I haven’t done this in a long time. Not really, anyway. I’ve been caught up in writing and ministry for the last seven years, and between the two, and the occasional trained monkey job when the fancy struck, I’ve managed decently.
I’ve been grateful for these last years. They have been my starving artist years. I am so grateful to have been able to have had them. So many artists find themselves caught up so quickly in the corporate world, they never even get to have these years. This time was everything being a starving artist is supposed to be. Glorious at times and difficult other times.
There was a whole year, I lived on instant oatmeal and coffee. Then there was one day where I was out of coffee, the tap water was unfit for drinking, and I had seriously had nothing in the fridge to drink. So, I drank coffee creamer. It wasn’t like I could do anything else with it.

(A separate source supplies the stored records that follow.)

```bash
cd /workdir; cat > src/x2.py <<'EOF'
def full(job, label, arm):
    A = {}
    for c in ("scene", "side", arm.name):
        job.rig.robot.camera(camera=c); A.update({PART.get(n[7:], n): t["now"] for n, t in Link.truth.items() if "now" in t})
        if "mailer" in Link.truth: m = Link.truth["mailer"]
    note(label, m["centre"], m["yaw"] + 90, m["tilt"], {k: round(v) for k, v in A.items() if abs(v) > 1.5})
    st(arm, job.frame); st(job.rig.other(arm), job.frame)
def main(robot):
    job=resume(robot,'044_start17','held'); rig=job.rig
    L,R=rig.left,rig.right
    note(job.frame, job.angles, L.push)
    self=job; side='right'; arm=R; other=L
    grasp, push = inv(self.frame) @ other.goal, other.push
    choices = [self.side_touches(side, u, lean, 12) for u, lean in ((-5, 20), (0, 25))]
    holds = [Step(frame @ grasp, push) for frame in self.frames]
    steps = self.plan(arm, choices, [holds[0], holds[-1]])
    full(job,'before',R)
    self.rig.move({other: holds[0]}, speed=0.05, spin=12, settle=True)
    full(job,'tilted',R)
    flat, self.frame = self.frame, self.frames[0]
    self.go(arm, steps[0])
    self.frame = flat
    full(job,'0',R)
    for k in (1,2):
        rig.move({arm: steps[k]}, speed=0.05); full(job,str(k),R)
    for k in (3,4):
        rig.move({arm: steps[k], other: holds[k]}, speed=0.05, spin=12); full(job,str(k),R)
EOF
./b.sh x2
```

But, I didn’t care. I was churning out material like a boss. The hunger pangs, and the nauseating sugar rush of pure creamer were the price to pay for artistic accomplishment. I was doing everything I was created to do. And for that, I will never regret.
In that time, I wrote a novel, and I am now in talks with agents. I self-published a poetry book. I was published in the one magazine that has been on my bucket list since I was ten years old…along with a number of other credits and accomplishments. And for all of this, the instant oatmeal, and years of flip-flops, bad cars and walking for transportation was worth it.
But, I have found that I have gone as far with my writing as I know to do on my own. It’s all a waiting game for publication now, and until the calls for six-figured advances start rolling in, I have decided to do something else for a season.
I will continue to pursue writing professionally, but I have decided I am done being a starving artist. Those years were beautiful. But this is a new time. And I’m tired of being a trained monkey.